Se l'inizio ricorda, con tutti i suoi limiti e difetti, l'insopportabile The village (opera di M. Night Shyamalan ovvero il novello Ed Wood degli anni 2000), fortunatamente bisogna ammettere che il talentuoso regista Robert Eggers rettifica il tiro e realizza un drammone circonvicino all'horror solo in chiusa (5 minuti su 90) che si basa su una ricostruzione attendibile e, purtroppo, realistica del (non troppo) lontano XVII Secolo: dove in una fattoria una numerosa famiglia (padre, madre e cinque tra figli e figlie) vive lontano dal lume della ragione. E in questo tanto di cappello per la notevole messa in scena, perfetta allegoria del tenore etico e morale che domina una micro-società come quella qui rappresentata del nucleo familiare. Le ambientazioni spettrali nei boschi notturni, sovrastati da una immensa e inquietante Luna piena, si accostano a cieli pomeridiani ben poco solari, plumbei e gravosi di imminenti temporali. Il film procede sui binari del verosimile, si basa su ricostruzioni storiche molto ben riproposte al punto di utilizzare dialoghi estratti da antichi documenti dell'epoca, con processi e verbali stilati ai danni delle "streghe". E qui, nel rispetto delle sventurate vittime di tanto orrore cagionato dal "sonno della ragione", per citare un altro capolavoro in odor di sortilegi sinistri ed epifanie di malefiche asservite al Demonio, ricordiamo che "La sfortuna non è data dagli specchi incrinati, ma dai cervelli incrinati".

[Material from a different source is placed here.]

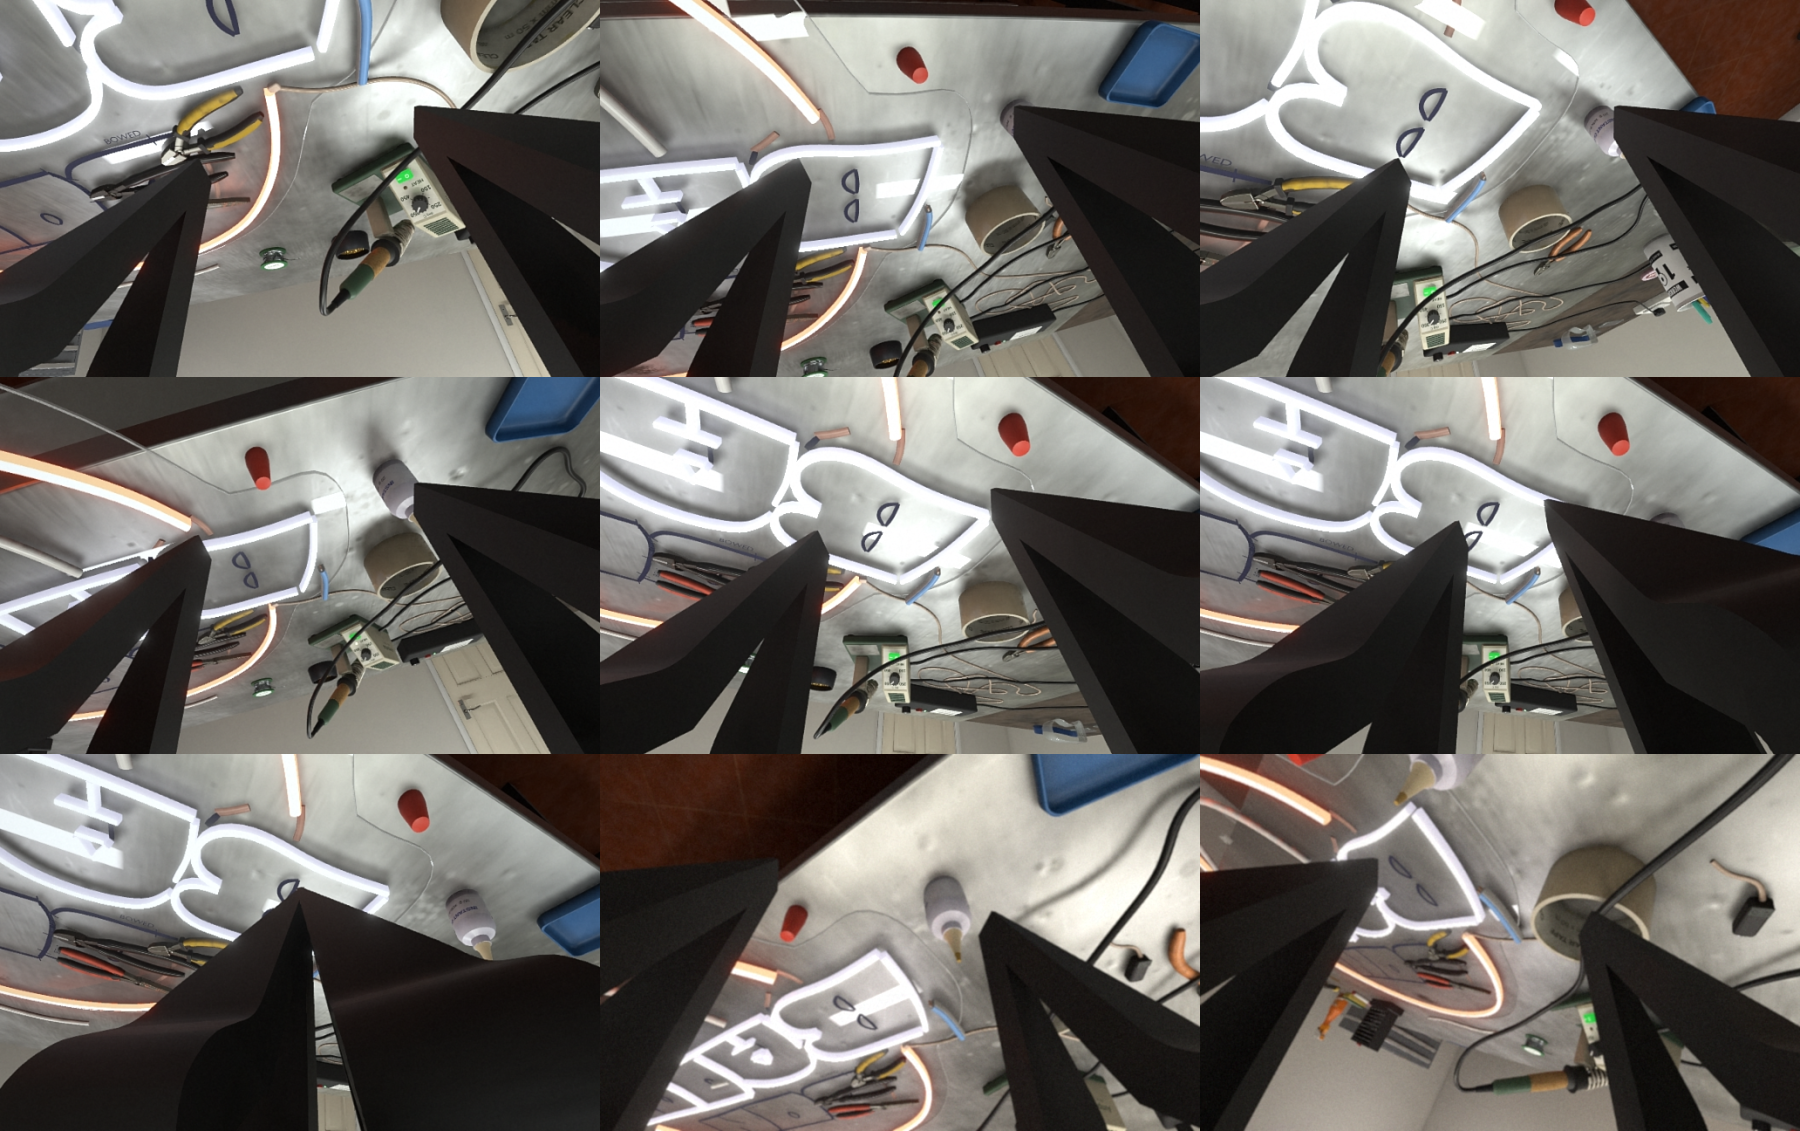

Ecco dunque che The witch si mantiene su questi binari: sempre in bilico tra razionalità e irrazionalità, tra luce (poca) e ombra (tanta), tra fede e eresia, tra superstizione e tradizione. E si muove benissimo, grazie ad un cast baciato dall'ispirazione (divina?), e da una ricostruzione scenografica che sembra essere ripresa dall'altrettanto leggendario "cronovisore" di Padre Ernetti per quanto simile a quel che doveva essere all'epoca (e così restiamo anche in tema di mitologie in seno al cristianesimo). Ma il sovrappiù, il picco di genialità, quello che eleva il prodotto per lanciarlo nell'Olimpo dei grandi (ovvero film appena usciti e già cult) è quel finale che non si rifà a titoli nobili come quello dell'Argento citato ma anzi, si sporca evocando il fetido, laido e corrosivo (nell'animo e nel corpo) aspetto fantastico già visto ne La notte dei dannati (Filippo Maria Ratti, 1972)...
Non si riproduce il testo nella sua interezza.